Ребята принялись собирать в траве мелкие цветочки и плести из них венки, однако короткие стебли рвались, но Семен нашелся — достал из кармана обрывок шпагата, и вот на голове у Любки уже красовался веночек.

— Семен Степанович, — услышал он знакомый голос.

Он оглянулся — по траве к ним торопливо шла Янкова Люба.

Приблизившись к девочке, она наклонилась и поцеловала ее.

— Ох, плохи у вас дела, — проговорила она.

Семен непонимающе уставился на Любу.

У сквера остановился легковой автомобиль, из него вышел Борис Полевой, корреспондент «Правды», и окликнул расстроенную Любу:

— В чем дело, партизанская семья, с Янко что-нибудь случилось?

— Нет.

— Что же тогда?

— Да вот у них, — она кивнула на ребят, — в Праге немцы бесчинствуют, убивают людей, когда уже ясен исход войны, товарищ подполковник.

— Не плачь, я понимаю, что душа у тебя чехословацкая, ничего, скоро узнаешь большую новость.

— Какую же? — Люба подошла ближе.

— Тебя вызывают в штаб… А ребята твои, что ли?

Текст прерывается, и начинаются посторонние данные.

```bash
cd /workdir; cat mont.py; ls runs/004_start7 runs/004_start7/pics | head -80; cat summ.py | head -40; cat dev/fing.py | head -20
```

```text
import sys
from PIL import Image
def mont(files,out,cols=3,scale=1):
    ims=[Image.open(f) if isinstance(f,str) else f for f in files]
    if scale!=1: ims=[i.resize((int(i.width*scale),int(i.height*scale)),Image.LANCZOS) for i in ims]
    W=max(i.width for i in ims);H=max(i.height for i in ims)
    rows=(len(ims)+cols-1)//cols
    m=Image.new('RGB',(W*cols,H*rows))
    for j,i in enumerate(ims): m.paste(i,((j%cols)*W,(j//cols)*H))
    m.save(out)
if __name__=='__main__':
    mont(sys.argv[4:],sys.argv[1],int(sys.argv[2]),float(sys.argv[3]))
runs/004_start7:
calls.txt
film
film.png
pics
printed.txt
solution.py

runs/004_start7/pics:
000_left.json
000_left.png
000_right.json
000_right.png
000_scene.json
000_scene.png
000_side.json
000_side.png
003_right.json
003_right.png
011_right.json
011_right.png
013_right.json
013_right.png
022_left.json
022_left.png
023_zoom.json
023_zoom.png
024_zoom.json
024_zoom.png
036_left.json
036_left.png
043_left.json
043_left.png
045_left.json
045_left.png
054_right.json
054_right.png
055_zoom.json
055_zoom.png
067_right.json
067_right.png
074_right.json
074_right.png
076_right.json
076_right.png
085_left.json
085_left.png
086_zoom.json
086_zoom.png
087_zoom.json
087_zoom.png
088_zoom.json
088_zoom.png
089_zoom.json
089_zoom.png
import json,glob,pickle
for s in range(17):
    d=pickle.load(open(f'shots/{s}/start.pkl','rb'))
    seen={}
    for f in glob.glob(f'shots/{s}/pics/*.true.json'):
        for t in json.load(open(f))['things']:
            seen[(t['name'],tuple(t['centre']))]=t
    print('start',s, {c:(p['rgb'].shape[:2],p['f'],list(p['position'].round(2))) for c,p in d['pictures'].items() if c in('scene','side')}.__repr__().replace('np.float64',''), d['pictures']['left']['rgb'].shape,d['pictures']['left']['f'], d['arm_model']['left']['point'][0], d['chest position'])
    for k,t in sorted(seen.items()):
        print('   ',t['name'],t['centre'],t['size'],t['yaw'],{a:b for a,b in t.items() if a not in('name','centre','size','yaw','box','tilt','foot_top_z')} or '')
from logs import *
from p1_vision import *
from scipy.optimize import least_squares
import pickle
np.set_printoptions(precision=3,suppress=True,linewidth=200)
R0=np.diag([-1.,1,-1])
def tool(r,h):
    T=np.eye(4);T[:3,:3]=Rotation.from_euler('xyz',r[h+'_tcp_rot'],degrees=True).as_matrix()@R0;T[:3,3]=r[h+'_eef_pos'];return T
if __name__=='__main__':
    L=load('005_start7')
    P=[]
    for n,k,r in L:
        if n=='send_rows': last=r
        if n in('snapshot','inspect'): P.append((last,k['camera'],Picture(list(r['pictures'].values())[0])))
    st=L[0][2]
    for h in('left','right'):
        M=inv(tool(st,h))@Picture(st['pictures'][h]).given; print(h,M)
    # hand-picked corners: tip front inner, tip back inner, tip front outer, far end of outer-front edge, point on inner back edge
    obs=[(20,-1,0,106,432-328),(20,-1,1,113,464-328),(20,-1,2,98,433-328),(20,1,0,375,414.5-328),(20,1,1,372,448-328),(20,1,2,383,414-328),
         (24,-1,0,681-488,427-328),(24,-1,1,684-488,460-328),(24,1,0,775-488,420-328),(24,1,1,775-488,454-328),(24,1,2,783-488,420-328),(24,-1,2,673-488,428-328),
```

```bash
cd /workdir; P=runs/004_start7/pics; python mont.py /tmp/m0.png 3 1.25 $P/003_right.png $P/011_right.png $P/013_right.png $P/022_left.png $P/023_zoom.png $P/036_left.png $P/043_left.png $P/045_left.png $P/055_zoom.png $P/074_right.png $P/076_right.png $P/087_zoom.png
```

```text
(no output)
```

Люба молча отвернулась, и вместо нее ответил Семен, встав «смирно»:

— Мои, товарищ подполковник.

— Откуда же тебе их прислали?

— В лесу нашел.

Полевой потрепал девочку по щеке, и она спряталась за Семена, украдкой оттуда выглядывая.

— А ну покажись, что ты за солдат! — И он поправил Степке пилотку. — Откуда ты?

— Из Чехословакии! — смело, как учил его Семен, отвечал Степка.

— Соскучились мы по детям, — задумчиво проговорил Полевой. — Поиграть бы с ними, а танки отправить на переплавку и наделать бы из них тракторов!

— Так-то оно так, да видите, что творится в Праге, — вздохнул Семен.

— Интересно, какой приказ везет нам командир? — проговорил Попов, стоя с ветошью в руке — он только что кончил протирать танк и глядел на подъехавшего командира.

Улыбающийся майор подхватил детей и понес их к Семену:

— Ну, Семен Степанович, думаю, что скоро вы повезете их в Прагу.


Раннее утро. Суббота. Пятое мая. Над Берлином все еще клубятся тучи дыма и пыли. Танки, преодолевая развалины, стягиваются с разных улиц к скверу. С гусениц осыпаются обломки кирпичей, комки земли с травой.

В расположение батальона Донского въезжает пыльный танк, из него вылезают трое, прогибаются в поясе, разводят руки, приседают и даже подпрыгивают, делая затем глубокие вдохи.

— Мы уж забыли, как свет божий выглядит, — сказал другу Янко, потягиваясь. — Больше двух недель смотрю на него через прицел, все вижу разделенное на клеточки. И солнце что-то нам не показывается.

— Нужен дождик, — замечает Янков друг, поднимая глаза к небу, а затем глядя на землю. — Май на дворе. Не мешало бы и пыль смыть с танков. А на деревья посмотри — все в копоти, трава почернела, будто осенью.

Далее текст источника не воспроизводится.